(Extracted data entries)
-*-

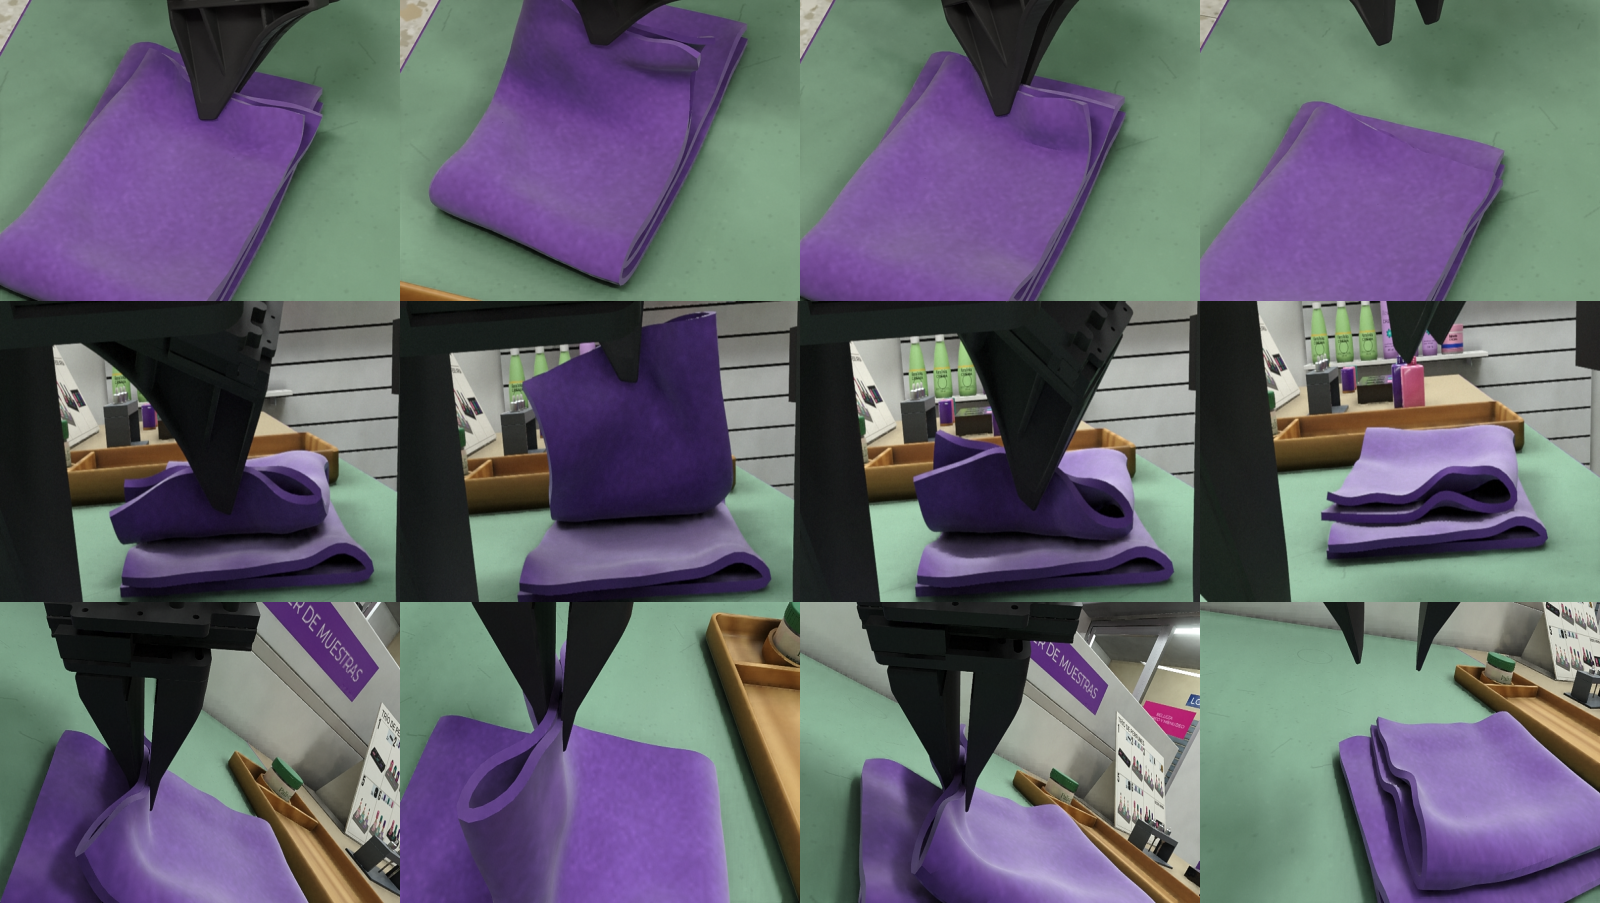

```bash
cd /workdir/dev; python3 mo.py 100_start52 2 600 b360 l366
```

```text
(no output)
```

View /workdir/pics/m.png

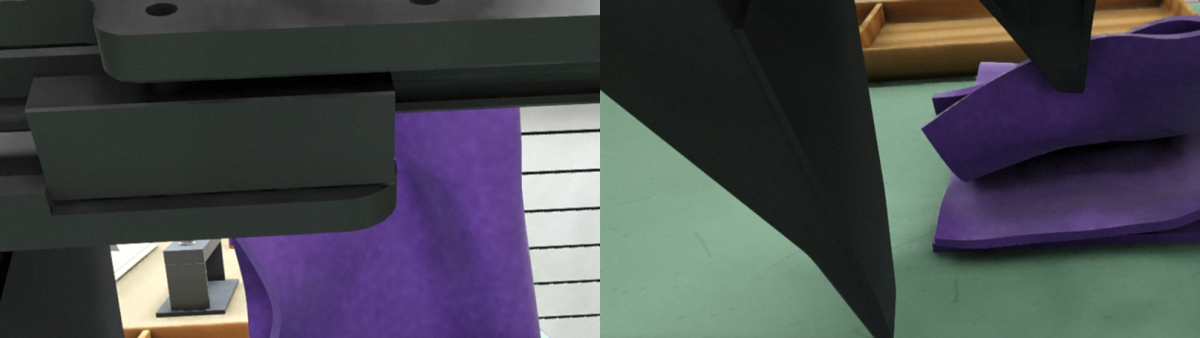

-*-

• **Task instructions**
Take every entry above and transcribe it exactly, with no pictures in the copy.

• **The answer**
```bash
cd /workdir/dev; python3 mo.py 100_start52 2 600 b360 l366
```

```text
(no output)
```

View /workdir/pics/m.png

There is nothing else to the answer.